Express Laplace Transform of y(t) in given form.

[chinye11]

Homework Statement

y(t) solves the following IVP

y''(t) + 2y'(t) + 10y(t) = r(t)
y(0) = 2
y'(0) = 3
r(t) =
0 if t < 0
t if 0 ≤ t ≤ 1
0 if t > 1

Demonstrate that the laplace transform of y(t) is

Y(s) = \frac{2s+7}{s^{2}+2s+7} + \frac{e^{-s}}{s(s^{2}+2s+7)} + \frac{1}{s^{2}(s^{2}+2s+7)}+\frac{e^{-s}}{s^{2}(s^{2}+2s+7)}

Homework Equations

H(t) is the heaviside step function which is 0 when t is less than 0 and 1 when t is greater than 1, (undefined at 0.)

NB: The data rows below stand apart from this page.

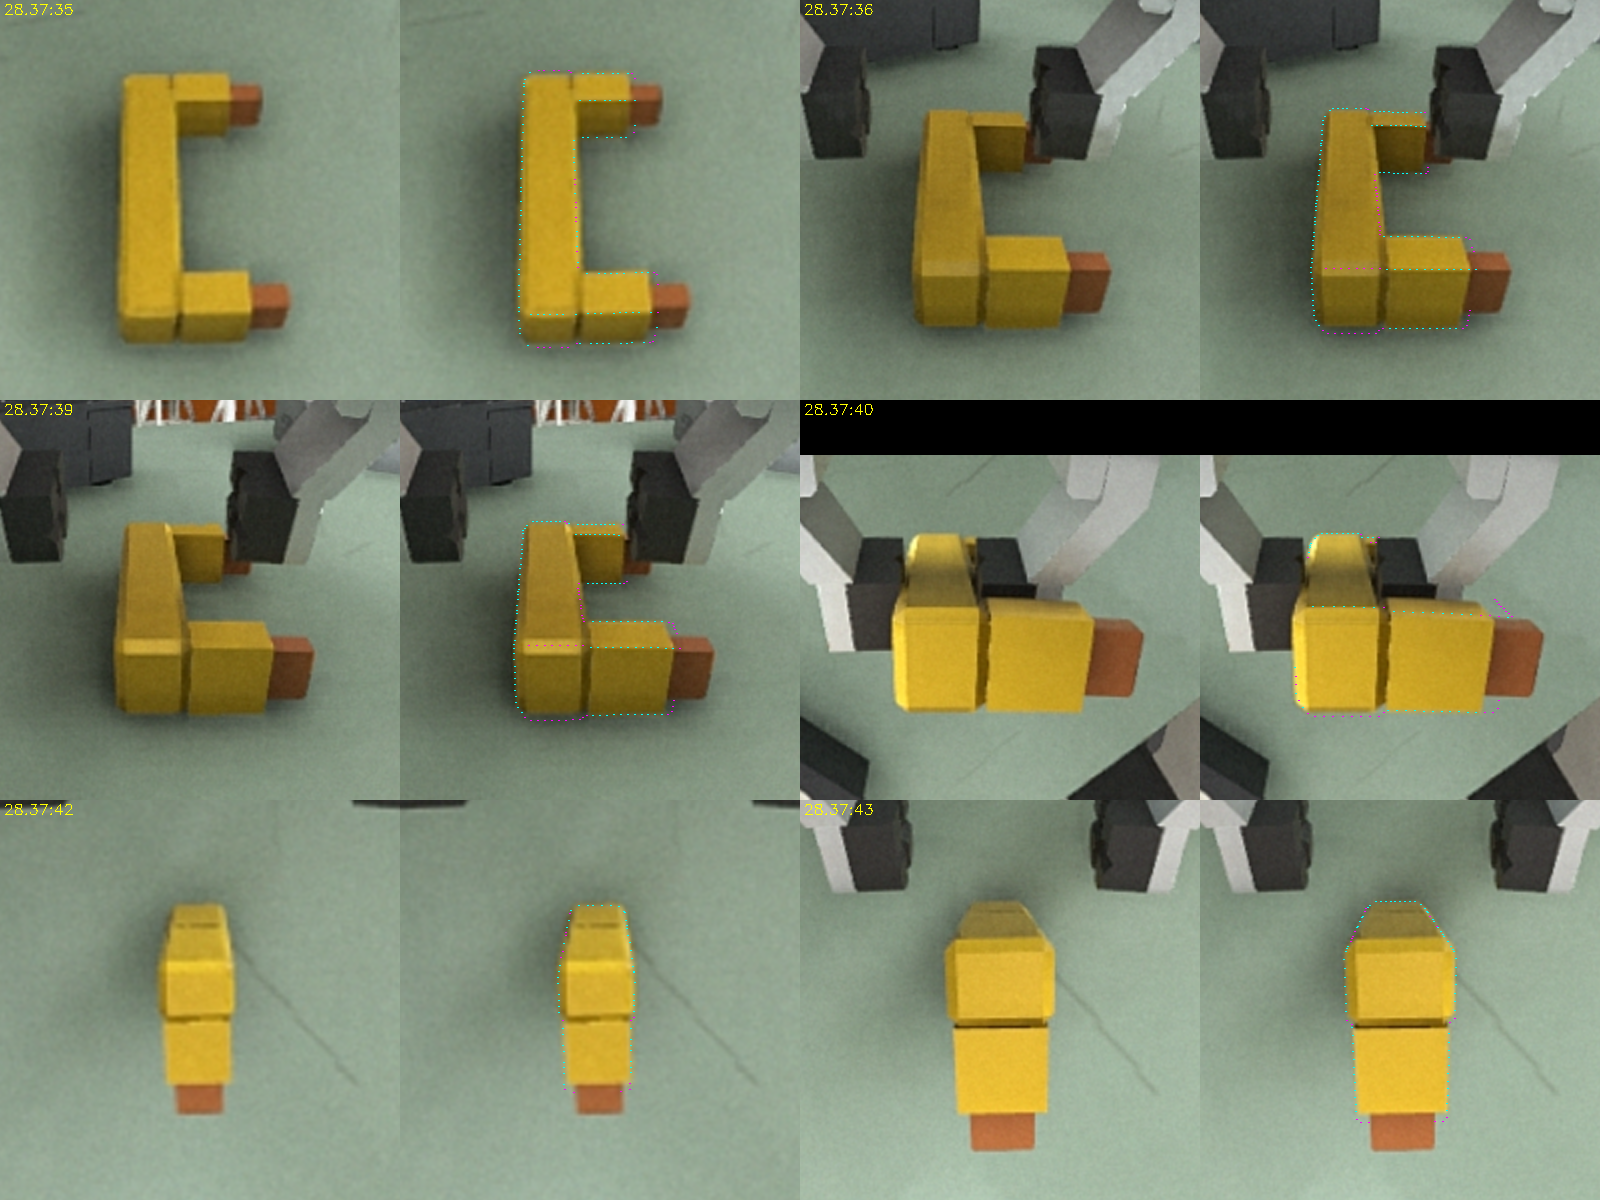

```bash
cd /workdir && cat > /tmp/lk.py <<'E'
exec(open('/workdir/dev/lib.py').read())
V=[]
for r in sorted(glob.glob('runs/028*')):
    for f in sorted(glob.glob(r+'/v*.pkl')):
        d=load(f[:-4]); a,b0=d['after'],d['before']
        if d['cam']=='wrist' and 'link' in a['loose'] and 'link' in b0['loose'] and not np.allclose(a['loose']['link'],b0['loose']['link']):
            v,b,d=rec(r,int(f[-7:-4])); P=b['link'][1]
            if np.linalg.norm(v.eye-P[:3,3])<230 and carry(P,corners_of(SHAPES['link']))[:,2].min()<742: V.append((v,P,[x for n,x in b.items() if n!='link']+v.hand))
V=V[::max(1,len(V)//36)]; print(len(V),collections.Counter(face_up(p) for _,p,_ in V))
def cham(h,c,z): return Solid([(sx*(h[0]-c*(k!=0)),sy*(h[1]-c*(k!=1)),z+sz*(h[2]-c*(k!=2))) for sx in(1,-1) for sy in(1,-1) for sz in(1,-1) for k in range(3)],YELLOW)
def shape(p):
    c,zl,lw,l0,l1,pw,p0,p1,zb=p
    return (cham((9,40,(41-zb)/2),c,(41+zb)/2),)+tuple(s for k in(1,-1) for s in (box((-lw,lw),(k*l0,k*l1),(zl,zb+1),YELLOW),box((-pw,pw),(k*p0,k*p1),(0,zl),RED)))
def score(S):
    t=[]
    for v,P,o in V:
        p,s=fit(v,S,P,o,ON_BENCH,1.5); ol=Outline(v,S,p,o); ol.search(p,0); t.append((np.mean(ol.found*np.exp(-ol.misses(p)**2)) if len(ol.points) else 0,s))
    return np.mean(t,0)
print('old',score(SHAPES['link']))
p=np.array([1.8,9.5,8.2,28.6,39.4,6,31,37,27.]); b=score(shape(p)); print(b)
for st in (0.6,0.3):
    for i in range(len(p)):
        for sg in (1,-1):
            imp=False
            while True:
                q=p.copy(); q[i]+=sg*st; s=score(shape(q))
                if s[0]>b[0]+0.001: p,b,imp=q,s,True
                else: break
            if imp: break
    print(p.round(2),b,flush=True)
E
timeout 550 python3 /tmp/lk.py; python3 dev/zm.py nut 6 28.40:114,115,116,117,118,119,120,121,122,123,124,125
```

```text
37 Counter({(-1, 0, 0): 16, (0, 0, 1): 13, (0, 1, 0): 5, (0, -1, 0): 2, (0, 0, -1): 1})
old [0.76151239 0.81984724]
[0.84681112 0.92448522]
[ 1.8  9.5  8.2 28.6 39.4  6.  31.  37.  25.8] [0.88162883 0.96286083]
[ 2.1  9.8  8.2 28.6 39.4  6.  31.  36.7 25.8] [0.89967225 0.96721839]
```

Tables of common laplace transforms are available on the internet e.g. http://www.rapidtables.com/math/calculus/laplace_transform.htm

3. Attempt at a Solution
Okay so I use the laplace transform on both sides of the equation with
r(t) defined as t H(t) - t H(t-1)

When I calculate this I finish with

\frac{2s+7}{s^{2}+2s+7} + \frac{1}{s^{2}(s^{2}+2s+7)}+\frac{e^{-s}}{s^{2}(s^{2}+2s+7)}

This is similar to the needed answer however I seem to have dropped a factor of se^-s on the right side somewhere and I cannot see any mistakes in the algebra.

Is my definition of r(t) correct and am I correct to say that the laplace transform of t H(t) - t H(t-1) is

\frac{1}{s^{2}} -e^{s}(\frac{1}{s^{2}})?

 

[LCKurtz]

Yes, $r(t) = t(H(t) - H(t-1))$ but you are missing a term in the transform. You can check it yourself by just calculating the integral$$
\int_0^1 te^{-st}\, dt$$

 

[chinye11]

OK, Thanks very much, I realized that I had applied the shifting theorem to an equation of the form:
y(t) (H(t-a)) when y(t-a) (H(t-a)) is required

This dropped a H(t-1) term which was the missing term.